Speaking of muscular, Adkins’ music box, “Off Minor” (left), growls and scratches as it strikes tuning forks. But it’s the look of it, an enormous tube bristling with door-stop springs, that holds interest, looking more like an instrument of torture than an instrument of sound. Or maybe the sound is the torture.
“Plinth,” for holding up an imaginary Beethoven statue, is more about the grandeur he deserves and less about function, it being made of improbably of some kind of propeller material, as well as Napoleonic formal fabrics. Not only is the plinth not a plinth, there being no platform to rest on. It’s a sort of musical instrument, bringing to my mind bag pipes and accordians, bellows and other air squeezers, although that isn’t what Adkins talked about.
What he did talk about were the geode “ears” in the angels’ hands in “Cathedral” (figures in left image), the ears and eyes of “Earsight,” the unruly appearance of Beethoven in “Appearance” (below right, small piece next to door), and the deafness implied by “Mute,” an array of horn mutes poking from the wall. Between the two angels in “Cathedral” was “Solemnis” (see image), a brass pipe grid that implied the circulatory, nervous and skeletal systems that make our bodies work. The pipes are also a reference to organs and Beethoven’s “Missa Solemnis,” an affirmation of faith.

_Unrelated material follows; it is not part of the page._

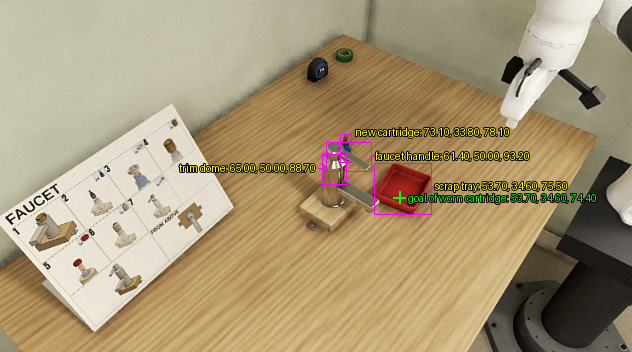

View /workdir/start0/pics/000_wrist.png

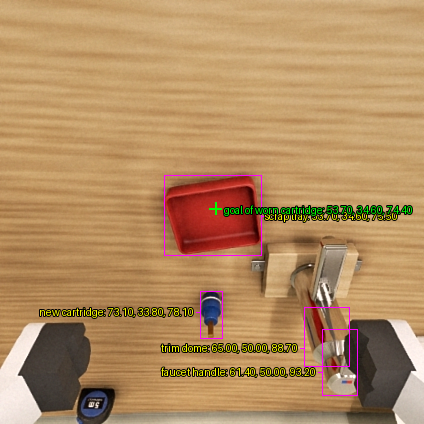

Just fyi, Adkins hung a bunch of contemporaneous portraits of Beethoven that suggest his dark ancestry, and a series of giant lenses, called “Evidence,” are etched at their base with words used to describe Beethoven during his life, including Moor, Espanol, and Swarthy (image right, “Evidence” in center, “Appearance” on floor next to door, and “Veil Isis” covered in buttons right).

Also fyi, Beethoven means beet harvester which doesn’t really explain “Signature,” the baler with beets on the end (left). The piece, which is white, and which drips beet juice from the impaled beets, shivers if you poke it, and my first response was better the beets than me. If the beets are humans, this is really scary. Anyway, it’s another instrument of torture, like “Off Minor.”
Gallery owner Daniel Dalseth was also there when I stopped by the second time, so I asked him what he had in mind for the future. Dalseth has avant-garde filmmaker Yevgeniy Yufit, from St. Petersburg, Russia, on the schedule so far.
Dalseth, who hails from Minnesota, and came here for his MFA at Penn, where Adkins teaches, is planning shows that remain up for an entire season. Adkins will be up through December. The work is scheduled to go to Dublin and Bonn. I’m not sure in which order or time frame.
If you’re in a rut of visiting the same galleries as usual, this show is a must detour.(The location is a wonderful bonus for us art hogs who now can visit Spector Gallery on the same excursion.
I did just that, catching the end of Spector’s Randall Sellers-Matt Fisher show (see Roberta’s post); the walls were crazy covered with red dots). Pageant is at 607 Bainbridge, 215 925 1535.